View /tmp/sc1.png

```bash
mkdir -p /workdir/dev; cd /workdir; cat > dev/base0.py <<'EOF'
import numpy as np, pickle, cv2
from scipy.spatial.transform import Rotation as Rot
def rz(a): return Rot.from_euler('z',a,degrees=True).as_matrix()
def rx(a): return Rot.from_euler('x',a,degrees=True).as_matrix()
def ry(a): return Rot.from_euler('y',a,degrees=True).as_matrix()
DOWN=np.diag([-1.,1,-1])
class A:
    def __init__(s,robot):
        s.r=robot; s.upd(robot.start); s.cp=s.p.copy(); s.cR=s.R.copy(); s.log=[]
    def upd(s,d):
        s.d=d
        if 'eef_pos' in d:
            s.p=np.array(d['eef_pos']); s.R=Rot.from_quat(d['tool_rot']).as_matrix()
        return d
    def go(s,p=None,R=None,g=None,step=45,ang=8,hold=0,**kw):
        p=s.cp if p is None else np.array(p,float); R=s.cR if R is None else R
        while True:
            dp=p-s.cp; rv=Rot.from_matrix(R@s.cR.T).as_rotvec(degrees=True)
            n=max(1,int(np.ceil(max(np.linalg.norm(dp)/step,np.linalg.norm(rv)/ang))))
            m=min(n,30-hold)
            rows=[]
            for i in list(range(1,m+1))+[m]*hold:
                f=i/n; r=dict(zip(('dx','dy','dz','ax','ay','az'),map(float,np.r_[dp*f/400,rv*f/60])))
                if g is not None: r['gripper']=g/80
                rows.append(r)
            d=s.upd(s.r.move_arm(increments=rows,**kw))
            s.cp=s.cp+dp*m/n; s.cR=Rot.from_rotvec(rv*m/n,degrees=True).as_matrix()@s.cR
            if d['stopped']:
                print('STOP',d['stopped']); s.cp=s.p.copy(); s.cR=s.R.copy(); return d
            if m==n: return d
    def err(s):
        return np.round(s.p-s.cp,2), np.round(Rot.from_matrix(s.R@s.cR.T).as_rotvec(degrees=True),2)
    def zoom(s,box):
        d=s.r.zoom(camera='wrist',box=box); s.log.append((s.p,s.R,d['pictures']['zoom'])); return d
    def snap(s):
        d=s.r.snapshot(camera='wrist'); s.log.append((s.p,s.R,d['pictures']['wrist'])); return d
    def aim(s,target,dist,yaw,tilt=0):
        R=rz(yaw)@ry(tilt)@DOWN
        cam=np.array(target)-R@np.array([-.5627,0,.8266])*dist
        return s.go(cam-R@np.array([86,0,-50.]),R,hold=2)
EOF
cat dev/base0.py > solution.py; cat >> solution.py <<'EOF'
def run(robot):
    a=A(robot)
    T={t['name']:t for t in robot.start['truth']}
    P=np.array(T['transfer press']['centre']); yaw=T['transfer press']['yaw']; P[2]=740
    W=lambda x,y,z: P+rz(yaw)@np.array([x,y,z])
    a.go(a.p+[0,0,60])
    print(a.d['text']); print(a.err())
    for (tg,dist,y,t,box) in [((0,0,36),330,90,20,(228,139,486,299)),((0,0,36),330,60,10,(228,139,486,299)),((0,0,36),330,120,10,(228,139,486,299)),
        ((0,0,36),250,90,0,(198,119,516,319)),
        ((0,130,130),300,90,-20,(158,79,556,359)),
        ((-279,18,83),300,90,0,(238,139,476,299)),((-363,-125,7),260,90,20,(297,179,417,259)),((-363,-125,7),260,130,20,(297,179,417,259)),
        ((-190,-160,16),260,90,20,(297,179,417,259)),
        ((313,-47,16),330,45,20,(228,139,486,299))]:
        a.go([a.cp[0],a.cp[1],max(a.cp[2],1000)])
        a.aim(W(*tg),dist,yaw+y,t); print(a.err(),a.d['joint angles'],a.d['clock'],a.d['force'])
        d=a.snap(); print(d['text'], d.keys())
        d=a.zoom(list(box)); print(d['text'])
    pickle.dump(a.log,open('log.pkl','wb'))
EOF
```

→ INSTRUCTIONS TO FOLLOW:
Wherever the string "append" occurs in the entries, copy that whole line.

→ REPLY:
                rows.append(r)
        d=s.r.zoom(camera='wrist',box=box); s.log.append((s.p,s.R,d['pictures']['zoom'])); return d
        d=s.r.snapshot(camera='wrist'); s.log.append((s.p,s.R,d['pictures']['wrist'])); return d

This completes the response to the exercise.